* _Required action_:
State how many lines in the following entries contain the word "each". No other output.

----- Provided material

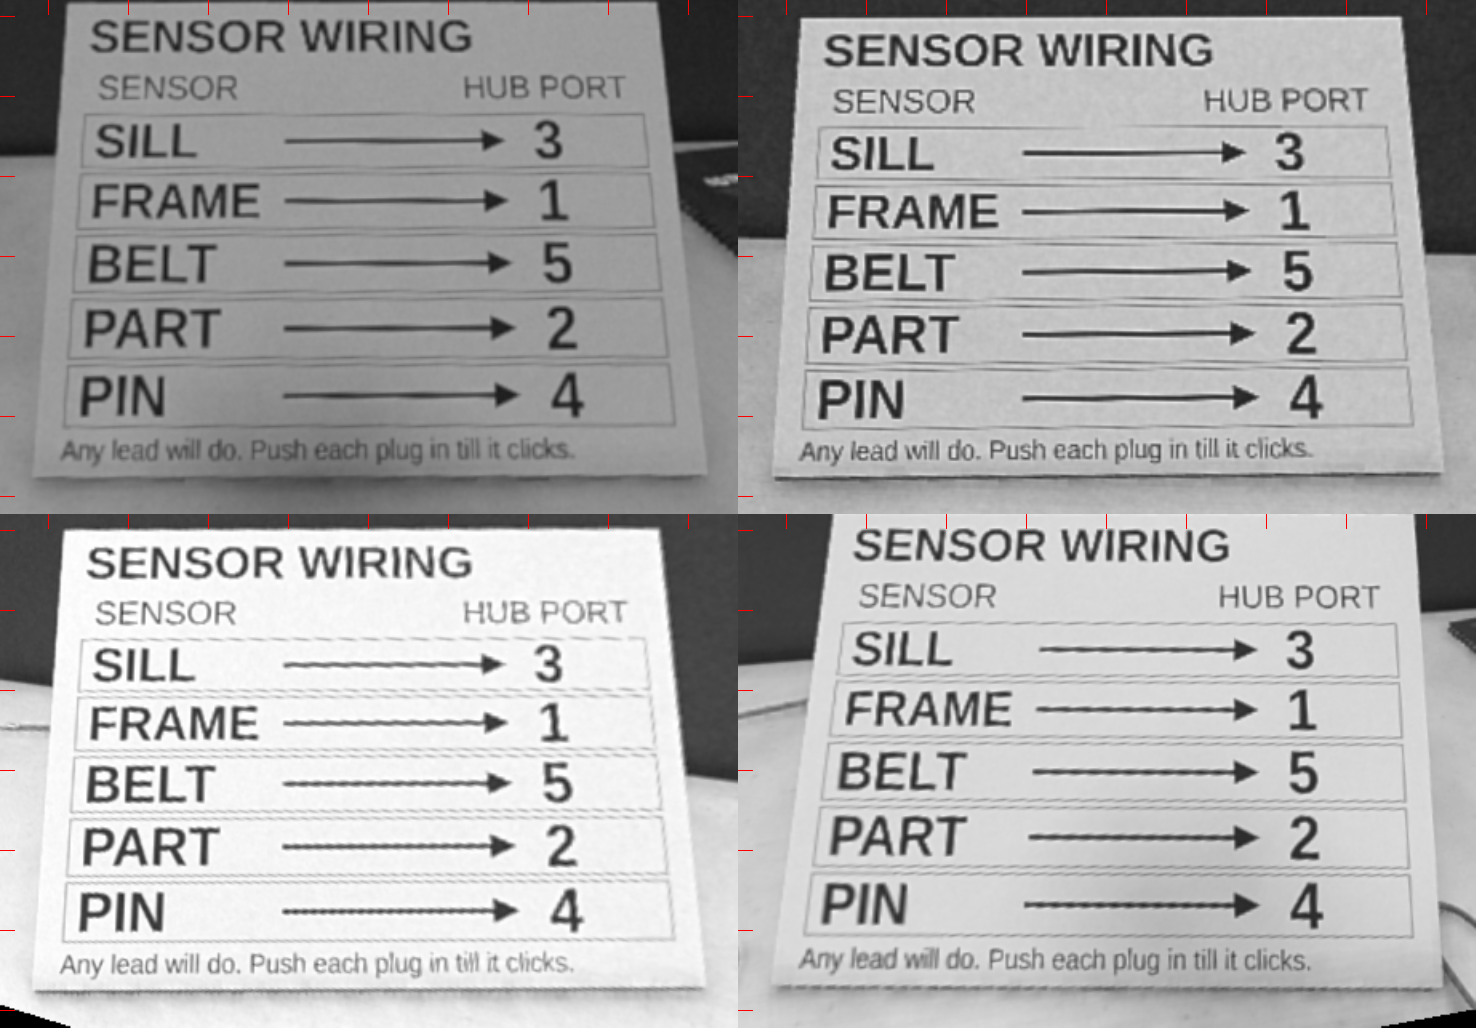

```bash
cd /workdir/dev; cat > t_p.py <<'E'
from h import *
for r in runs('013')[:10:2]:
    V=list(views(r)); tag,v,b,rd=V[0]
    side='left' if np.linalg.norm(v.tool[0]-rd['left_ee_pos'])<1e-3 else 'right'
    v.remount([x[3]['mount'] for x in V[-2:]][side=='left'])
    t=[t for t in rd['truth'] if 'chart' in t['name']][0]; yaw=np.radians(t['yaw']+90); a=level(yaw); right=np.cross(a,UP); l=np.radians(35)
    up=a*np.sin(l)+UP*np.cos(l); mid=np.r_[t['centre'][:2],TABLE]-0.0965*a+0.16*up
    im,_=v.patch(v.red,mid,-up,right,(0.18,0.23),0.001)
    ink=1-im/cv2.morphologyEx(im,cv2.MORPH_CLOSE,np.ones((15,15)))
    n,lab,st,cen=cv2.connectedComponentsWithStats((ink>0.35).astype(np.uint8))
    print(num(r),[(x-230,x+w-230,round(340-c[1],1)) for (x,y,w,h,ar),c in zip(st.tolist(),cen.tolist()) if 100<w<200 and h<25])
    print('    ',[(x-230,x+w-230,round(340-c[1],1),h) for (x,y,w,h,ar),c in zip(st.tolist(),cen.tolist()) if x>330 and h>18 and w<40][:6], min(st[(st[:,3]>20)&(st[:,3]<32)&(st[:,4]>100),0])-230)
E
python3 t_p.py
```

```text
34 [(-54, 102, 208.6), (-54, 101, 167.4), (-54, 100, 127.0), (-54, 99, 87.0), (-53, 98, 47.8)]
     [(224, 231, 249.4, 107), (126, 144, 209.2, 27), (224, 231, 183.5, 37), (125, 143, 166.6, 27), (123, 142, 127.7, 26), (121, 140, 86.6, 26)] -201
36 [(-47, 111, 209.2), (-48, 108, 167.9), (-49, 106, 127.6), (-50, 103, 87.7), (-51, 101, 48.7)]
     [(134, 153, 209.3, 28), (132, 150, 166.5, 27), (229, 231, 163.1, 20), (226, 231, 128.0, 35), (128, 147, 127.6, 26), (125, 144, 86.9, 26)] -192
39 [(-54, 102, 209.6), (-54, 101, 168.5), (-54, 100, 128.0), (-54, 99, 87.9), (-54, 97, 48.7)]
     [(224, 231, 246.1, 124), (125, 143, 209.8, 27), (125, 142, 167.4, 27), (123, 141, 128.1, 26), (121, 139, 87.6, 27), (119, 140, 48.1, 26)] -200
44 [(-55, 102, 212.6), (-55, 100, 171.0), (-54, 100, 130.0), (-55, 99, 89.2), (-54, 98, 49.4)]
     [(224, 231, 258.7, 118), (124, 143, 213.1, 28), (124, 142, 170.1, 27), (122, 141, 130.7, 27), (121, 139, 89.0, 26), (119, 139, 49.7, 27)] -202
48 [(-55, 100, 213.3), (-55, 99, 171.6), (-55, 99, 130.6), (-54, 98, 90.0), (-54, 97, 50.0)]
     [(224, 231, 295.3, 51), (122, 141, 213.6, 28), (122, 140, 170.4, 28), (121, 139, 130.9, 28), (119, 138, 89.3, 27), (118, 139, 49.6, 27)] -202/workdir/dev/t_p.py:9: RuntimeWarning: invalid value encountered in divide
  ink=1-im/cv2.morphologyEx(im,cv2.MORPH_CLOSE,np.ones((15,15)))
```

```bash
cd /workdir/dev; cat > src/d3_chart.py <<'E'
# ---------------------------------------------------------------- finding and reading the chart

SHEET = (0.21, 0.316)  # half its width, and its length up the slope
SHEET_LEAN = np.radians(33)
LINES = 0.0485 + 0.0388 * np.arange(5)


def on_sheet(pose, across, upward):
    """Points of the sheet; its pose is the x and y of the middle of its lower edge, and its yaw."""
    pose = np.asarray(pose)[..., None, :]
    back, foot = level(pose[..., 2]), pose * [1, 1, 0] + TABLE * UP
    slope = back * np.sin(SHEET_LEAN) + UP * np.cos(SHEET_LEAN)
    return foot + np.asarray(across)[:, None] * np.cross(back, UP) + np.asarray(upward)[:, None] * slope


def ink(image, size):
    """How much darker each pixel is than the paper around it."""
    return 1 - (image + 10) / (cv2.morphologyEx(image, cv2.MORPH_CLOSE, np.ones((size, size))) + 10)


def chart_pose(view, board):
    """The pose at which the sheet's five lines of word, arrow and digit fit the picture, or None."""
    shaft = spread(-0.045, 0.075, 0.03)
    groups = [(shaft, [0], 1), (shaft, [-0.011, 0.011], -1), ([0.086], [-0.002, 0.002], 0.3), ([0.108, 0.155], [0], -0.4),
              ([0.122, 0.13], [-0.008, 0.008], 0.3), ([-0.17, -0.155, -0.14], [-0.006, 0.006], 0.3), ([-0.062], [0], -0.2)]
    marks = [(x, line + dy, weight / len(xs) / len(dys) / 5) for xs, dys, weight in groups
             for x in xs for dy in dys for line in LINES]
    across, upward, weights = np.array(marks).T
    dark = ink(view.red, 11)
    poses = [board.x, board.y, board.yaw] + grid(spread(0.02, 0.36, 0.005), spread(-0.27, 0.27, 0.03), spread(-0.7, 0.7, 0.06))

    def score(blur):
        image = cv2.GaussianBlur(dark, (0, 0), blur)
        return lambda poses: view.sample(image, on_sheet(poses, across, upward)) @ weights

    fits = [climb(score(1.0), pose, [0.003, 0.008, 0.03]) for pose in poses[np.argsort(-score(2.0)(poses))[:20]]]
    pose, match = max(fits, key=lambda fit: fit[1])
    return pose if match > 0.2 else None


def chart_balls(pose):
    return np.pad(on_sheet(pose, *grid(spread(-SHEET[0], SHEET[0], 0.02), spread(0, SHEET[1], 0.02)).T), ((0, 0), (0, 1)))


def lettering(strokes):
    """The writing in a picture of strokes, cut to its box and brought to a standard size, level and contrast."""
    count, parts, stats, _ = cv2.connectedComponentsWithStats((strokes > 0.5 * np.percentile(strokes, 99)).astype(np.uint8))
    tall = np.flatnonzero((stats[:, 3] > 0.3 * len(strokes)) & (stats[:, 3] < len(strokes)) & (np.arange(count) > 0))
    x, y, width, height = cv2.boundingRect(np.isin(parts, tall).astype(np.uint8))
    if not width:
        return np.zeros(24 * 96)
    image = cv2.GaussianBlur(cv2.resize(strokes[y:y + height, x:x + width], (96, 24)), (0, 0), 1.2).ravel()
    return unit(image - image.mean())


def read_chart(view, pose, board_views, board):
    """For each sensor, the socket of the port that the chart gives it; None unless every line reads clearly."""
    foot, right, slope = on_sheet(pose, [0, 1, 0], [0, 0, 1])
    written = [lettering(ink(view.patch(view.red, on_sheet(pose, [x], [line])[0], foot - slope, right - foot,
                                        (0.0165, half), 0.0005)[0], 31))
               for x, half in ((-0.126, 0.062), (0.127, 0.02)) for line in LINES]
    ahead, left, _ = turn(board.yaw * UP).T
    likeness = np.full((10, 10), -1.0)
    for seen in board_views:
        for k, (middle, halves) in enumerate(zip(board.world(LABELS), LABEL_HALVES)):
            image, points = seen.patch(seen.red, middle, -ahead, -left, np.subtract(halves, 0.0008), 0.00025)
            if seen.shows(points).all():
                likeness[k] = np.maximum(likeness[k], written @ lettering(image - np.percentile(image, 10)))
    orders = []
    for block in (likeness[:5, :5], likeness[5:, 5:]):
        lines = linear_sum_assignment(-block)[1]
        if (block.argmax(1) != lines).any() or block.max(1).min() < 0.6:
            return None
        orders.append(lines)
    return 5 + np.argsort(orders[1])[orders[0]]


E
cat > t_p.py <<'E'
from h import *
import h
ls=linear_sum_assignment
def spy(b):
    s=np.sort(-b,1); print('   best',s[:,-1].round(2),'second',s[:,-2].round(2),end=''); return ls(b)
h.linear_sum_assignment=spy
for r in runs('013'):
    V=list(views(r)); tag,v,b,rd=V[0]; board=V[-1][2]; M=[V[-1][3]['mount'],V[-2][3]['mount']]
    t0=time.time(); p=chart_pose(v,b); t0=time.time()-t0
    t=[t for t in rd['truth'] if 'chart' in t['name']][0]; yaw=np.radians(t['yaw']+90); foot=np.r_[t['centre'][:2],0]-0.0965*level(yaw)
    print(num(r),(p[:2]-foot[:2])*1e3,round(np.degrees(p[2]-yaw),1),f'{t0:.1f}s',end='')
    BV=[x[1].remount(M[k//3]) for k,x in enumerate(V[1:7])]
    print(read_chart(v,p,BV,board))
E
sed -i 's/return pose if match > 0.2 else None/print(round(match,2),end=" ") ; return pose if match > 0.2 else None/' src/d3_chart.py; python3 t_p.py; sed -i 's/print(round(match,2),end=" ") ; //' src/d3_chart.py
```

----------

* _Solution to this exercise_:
2